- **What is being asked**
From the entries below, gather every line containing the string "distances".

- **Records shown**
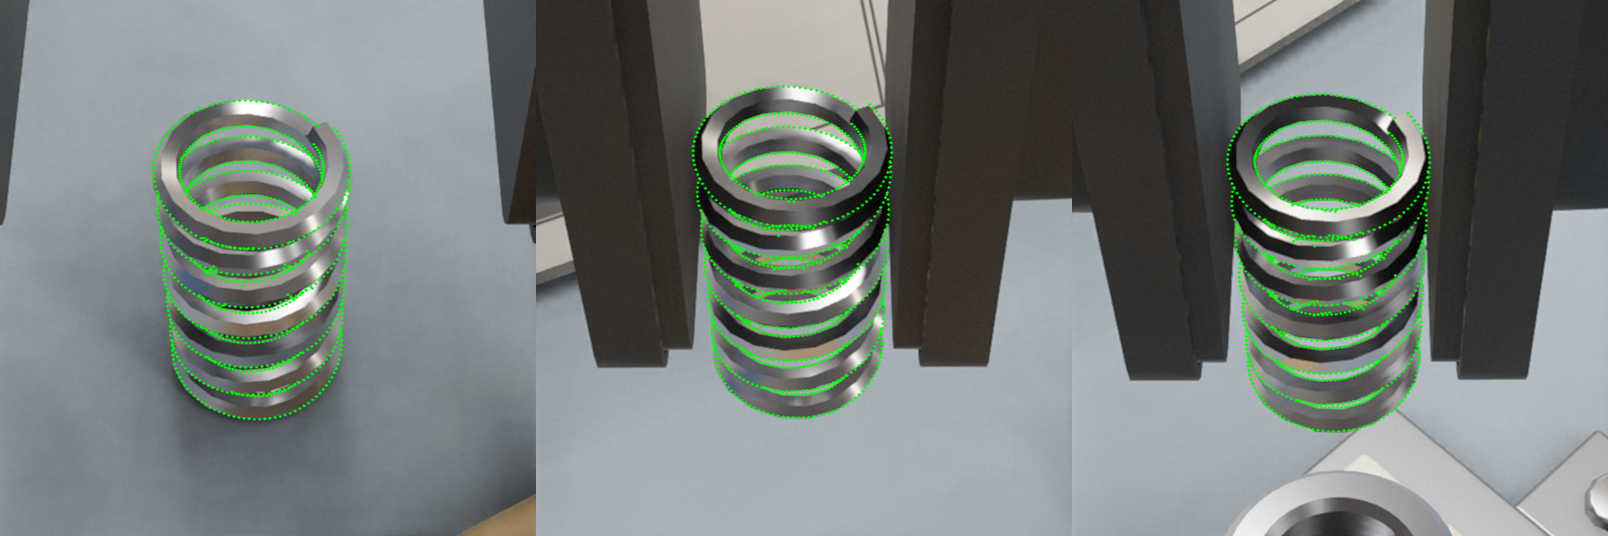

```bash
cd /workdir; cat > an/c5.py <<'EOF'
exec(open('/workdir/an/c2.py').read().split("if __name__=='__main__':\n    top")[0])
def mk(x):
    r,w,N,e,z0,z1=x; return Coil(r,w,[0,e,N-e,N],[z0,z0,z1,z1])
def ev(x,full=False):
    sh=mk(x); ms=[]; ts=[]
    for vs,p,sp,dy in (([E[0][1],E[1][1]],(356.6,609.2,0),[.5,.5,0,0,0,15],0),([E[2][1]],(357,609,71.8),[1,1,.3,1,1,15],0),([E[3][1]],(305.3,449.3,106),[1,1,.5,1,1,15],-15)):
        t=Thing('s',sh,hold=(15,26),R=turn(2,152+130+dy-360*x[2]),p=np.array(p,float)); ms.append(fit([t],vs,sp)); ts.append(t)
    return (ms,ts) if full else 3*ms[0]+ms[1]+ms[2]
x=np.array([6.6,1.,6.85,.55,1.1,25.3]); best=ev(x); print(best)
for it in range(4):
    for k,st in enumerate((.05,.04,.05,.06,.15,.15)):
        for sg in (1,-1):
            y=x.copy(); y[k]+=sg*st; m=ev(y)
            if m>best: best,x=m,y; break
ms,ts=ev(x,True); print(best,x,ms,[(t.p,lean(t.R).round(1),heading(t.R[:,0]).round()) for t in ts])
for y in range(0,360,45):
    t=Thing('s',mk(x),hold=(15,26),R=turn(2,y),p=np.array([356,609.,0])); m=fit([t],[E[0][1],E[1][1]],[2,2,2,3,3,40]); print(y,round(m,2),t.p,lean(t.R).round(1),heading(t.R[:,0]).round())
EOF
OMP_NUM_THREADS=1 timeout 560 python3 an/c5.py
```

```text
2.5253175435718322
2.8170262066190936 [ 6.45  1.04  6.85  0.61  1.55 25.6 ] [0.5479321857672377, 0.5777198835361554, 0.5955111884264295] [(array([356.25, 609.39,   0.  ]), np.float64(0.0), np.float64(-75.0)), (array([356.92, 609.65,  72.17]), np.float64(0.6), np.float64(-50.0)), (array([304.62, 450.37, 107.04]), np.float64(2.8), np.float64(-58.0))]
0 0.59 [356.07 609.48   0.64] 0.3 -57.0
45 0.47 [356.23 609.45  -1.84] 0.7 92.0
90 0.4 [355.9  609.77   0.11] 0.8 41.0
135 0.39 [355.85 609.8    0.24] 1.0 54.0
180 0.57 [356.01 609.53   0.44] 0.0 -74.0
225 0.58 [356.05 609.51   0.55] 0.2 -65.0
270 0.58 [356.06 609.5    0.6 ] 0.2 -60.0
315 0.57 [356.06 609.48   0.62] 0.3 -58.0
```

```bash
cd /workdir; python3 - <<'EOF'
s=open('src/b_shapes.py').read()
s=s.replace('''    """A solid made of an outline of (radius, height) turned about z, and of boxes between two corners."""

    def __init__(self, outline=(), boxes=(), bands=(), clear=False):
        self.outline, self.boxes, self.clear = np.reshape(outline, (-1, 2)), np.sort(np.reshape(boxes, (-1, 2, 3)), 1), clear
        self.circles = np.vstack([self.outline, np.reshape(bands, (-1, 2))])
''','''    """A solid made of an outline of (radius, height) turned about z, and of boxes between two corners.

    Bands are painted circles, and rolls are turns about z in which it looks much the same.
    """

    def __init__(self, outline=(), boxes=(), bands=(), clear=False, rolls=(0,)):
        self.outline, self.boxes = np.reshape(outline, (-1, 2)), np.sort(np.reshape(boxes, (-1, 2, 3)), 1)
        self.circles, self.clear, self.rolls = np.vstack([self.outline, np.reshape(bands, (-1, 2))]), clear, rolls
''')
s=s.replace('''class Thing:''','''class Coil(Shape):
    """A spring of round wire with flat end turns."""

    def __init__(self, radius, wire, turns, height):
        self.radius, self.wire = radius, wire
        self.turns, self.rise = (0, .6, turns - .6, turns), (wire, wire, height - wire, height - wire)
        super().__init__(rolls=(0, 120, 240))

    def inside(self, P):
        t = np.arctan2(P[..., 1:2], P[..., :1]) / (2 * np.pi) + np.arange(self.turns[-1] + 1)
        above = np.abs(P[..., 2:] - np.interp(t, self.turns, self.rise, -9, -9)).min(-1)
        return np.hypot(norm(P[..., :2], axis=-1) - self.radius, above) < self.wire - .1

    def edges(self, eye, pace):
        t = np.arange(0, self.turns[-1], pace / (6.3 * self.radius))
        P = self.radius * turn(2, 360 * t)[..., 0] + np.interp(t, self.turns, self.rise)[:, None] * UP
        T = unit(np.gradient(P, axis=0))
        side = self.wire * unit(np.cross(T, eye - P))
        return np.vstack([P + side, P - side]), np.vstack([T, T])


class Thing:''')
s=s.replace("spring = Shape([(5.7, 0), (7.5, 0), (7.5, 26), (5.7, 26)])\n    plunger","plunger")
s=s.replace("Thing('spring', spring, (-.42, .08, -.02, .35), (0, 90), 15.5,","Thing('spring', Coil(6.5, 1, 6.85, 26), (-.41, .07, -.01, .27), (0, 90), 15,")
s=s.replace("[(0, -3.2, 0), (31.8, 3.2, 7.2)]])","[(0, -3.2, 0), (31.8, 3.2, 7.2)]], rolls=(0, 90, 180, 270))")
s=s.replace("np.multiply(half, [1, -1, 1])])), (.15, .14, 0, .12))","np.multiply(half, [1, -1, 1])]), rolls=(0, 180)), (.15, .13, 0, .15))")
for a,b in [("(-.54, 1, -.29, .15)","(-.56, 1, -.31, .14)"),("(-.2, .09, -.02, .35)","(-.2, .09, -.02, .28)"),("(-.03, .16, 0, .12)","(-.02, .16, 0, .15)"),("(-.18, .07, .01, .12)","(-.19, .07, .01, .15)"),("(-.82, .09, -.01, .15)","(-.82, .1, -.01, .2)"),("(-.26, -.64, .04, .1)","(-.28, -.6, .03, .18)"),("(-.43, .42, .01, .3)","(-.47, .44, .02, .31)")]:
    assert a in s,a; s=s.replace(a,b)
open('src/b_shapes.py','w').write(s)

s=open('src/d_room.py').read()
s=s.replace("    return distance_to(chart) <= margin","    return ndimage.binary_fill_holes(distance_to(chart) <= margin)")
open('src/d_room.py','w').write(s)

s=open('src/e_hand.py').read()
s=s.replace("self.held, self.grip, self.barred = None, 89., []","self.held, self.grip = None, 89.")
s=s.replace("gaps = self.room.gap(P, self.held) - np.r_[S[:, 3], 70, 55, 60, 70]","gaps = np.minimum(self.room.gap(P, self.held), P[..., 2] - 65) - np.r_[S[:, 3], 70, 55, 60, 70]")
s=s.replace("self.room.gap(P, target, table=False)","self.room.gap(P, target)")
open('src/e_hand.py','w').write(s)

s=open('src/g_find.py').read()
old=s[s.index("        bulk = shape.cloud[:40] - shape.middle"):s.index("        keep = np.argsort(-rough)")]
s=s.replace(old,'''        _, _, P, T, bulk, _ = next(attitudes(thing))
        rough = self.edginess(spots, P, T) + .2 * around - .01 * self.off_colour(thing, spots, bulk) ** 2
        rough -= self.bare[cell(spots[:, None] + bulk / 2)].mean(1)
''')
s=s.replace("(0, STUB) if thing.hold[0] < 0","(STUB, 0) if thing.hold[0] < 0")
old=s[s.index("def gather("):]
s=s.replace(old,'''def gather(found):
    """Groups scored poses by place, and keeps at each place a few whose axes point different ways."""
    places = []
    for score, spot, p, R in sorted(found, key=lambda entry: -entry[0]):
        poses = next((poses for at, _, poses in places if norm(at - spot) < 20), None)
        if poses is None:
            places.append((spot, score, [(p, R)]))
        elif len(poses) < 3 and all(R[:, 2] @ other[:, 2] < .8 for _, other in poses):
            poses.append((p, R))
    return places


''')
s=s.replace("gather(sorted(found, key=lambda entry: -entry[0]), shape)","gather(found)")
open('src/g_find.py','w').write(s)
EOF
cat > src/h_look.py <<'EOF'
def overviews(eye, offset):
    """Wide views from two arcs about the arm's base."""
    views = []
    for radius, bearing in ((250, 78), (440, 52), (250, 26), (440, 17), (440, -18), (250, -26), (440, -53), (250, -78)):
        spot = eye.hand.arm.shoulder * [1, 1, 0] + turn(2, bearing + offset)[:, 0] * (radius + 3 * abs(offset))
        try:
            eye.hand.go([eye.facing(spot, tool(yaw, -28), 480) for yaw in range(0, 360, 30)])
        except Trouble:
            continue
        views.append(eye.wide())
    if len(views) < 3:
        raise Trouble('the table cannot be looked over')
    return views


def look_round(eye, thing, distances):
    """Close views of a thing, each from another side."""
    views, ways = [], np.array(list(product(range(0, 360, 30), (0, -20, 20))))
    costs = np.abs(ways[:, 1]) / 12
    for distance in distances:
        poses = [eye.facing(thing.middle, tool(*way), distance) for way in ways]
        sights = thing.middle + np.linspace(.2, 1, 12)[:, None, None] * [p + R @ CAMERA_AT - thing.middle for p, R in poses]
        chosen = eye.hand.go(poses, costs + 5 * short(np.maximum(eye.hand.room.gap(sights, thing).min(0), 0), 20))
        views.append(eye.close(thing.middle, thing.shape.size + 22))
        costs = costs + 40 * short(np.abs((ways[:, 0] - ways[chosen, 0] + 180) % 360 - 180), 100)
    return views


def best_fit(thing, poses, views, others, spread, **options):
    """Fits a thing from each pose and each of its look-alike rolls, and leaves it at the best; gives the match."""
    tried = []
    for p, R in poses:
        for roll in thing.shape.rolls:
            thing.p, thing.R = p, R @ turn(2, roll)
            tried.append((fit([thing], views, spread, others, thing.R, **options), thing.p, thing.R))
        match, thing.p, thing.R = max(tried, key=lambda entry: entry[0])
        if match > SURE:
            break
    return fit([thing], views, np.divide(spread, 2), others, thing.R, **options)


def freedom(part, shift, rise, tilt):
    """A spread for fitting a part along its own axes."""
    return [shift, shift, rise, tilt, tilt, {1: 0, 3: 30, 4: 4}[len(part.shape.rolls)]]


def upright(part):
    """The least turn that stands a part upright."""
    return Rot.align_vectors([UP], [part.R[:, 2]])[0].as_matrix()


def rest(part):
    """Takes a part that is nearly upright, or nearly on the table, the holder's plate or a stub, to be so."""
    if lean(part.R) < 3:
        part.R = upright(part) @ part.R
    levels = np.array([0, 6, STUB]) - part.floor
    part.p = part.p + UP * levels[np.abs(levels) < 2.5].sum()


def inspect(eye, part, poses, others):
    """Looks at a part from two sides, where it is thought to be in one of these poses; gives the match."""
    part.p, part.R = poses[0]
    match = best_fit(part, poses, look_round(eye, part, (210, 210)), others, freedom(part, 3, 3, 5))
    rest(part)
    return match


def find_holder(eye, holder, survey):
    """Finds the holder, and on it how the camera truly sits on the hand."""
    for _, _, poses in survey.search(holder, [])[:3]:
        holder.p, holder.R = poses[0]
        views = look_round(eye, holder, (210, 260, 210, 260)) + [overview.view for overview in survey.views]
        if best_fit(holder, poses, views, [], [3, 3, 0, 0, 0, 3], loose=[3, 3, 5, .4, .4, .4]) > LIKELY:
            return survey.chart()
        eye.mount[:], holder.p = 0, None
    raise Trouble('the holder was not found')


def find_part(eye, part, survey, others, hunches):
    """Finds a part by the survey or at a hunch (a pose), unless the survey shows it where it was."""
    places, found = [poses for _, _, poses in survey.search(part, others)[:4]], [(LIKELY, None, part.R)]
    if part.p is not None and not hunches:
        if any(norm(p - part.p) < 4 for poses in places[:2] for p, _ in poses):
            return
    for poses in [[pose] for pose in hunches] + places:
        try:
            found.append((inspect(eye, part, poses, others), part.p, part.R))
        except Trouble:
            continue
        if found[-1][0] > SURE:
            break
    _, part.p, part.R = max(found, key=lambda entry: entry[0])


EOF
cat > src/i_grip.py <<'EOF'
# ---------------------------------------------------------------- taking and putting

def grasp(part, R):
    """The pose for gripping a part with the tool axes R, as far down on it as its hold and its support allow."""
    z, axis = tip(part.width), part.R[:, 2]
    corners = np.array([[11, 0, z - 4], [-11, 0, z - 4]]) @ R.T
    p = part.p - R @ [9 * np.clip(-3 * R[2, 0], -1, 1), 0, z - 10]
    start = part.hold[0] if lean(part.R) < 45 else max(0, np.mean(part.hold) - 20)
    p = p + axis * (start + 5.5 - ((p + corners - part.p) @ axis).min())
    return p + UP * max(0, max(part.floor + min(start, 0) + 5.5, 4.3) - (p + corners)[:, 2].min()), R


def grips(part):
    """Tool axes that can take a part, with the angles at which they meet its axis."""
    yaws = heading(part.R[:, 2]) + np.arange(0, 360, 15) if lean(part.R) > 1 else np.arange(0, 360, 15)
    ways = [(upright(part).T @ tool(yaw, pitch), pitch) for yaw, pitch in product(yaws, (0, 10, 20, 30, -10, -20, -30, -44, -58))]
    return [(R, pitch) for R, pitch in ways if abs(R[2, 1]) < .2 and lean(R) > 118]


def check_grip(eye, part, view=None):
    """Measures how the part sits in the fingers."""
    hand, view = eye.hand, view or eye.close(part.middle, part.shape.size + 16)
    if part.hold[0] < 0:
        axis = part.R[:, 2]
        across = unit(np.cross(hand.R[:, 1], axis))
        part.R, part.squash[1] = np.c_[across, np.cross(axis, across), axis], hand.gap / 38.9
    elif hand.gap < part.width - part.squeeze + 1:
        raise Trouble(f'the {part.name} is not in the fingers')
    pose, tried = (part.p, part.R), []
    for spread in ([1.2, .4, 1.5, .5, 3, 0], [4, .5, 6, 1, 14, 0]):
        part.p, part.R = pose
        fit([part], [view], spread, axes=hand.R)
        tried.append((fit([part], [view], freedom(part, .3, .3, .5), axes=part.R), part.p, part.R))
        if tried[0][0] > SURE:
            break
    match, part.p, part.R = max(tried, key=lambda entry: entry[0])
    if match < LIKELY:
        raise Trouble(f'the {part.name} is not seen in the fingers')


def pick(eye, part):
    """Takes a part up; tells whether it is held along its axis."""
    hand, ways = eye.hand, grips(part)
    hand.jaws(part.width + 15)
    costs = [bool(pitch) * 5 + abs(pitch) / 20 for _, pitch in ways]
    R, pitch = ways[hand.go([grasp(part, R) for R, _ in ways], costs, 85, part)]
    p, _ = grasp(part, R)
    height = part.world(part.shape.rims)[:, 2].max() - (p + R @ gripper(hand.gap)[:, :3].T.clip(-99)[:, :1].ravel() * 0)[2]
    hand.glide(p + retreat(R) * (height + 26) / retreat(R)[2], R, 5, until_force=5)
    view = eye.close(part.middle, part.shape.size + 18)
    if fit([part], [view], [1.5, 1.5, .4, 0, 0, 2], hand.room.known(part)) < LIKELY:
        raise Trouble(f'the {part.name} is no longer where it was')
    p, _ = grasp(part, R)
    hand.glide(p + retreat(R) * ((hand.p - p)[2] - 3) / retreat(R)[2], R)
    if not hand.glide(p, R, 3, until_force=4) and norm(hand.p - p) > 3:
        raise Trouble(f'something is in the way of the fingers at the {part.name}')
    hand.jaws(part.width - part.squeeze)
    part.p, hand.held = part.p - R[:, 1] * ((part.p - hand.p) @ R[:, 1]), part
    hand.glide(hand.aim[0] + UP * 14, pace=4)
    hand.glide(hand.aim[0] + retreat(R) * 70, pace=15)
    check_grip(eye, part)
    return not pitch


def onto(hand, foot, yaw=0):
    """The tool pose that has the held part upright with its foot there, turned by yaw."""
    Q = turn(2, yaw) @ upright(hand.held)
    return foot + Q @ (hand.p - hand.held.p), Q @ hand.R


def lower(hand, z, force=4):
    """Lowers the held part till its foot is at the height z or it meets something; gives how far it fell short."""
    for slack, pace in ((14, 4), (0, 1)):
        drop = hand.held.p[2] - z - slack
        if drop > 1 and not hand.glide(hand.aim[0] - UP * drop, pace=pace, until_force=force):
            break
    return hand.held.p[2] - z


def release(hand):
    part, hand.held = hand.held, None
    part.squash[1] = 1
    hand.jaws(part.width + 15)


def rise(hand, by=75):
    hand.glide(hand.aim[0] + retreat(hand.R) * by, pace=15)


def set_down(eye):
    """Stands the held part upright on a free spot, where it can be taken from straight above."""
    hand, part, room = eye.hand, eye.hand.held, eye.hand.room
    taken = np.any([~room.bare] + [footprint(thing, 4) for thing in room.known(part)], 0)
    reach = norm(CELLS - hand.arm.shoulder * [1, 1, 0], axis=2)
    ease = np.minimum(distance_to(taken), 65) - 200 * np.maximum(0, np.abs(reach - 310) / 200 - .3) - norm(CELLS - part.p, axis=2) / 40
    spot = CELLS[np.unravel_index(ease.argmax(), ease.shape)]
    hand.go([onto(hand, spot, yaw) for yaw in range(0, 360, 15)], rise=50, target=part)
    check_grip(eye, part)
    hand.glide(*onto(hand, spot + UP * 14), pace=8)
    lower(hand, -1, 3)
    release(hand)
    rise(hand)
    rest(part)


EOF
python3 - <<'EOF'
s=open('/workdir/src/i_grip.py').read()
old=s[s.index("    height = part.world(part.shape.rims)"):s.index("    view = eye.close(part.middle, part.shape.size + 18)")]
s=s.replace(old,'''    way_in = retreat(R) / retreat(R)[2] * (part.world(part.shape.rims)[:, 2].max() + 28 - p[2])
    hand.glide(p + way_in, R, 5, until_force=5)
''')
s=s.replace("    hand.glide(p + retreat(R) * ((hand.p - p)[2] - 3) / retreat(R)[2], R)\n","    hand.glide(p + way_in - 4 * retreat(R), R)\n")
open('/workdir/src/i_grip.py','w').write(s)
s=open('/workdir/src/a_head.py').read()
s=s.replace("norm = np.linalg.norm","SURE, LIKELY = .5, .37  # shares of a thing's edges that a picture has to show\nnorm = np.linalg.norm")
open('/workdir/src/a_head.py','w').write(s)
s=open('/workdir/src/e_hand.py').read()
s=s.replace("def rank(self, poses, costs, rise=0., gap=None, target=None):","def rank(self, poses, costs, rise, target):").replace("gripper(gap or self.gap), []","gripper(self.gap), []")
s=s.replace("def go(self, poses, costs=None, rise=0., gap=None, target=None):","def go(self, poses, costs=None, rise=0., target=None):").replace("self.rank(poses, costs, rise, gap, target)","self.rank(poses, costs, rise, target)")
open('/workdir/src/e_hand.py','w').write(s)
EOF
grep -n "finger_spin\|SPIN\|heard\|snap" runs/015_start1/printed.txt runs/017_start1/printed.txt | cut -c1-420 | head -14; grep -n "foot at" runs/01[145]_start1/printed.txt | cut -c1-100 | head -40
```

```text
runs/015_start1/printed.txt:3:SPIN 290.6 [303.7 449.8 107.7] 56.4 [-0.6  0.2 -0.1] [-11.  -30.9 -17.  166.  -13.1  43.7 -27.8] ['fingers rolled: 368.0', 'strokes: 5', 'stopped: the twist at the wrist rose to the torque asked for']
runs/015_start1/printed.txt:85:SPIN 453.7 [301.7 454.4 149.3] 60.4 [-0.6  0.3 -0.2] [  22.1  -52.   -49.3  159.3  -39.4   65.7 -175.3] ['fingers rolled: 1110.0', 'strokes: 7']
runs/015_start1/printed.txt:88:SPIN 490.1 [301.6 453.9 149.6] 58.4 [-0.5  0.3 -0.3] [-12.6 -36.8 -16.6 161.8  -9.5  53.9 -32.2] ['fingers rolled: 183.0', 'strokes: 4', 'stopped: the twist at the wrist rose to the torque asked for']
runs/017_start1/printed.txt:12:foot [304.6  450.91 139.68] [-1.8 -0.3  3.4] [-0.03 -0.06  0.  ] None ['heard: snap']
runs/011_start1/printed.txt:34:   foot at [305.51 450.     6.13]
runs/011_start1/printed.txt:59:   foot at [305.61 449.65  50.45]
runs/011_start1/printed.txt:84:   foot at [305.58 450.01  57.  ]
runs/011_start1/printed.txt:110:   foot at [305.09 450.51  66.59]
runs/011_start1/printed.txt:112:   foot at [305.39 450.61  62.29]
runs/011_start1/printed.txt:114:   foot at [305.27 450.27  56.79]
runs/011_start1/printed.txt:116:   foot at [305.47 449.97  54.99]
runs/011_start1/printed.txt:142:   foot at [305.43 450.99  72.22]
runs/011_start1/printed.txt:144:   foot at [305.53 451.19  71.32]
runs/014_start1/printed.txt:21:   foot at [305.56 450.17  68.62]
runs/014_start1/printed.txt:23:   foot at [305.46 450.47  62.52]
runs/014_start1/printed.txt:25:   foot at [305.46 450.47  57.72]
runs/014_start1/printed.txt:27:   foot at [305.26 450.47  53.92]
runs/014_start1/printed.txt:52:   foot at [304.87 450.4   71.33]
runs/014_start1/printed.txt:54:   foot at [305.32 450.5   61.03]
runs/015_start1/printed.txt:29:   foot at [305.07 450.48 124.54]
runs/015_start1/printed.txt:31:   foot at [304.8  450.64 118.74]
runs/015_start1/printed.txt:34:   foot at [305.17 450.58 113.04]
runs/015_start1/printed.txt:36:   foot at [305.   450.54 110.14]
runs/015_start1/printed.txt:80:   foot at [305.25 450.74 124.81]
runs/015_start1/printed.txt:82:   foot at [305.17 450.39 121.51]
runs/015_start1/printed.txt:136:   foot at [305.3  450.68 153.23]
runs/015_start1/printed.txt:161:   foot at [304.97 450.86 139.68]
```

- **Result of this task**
def look_round(eye, thing, distances):
    for distance in distances:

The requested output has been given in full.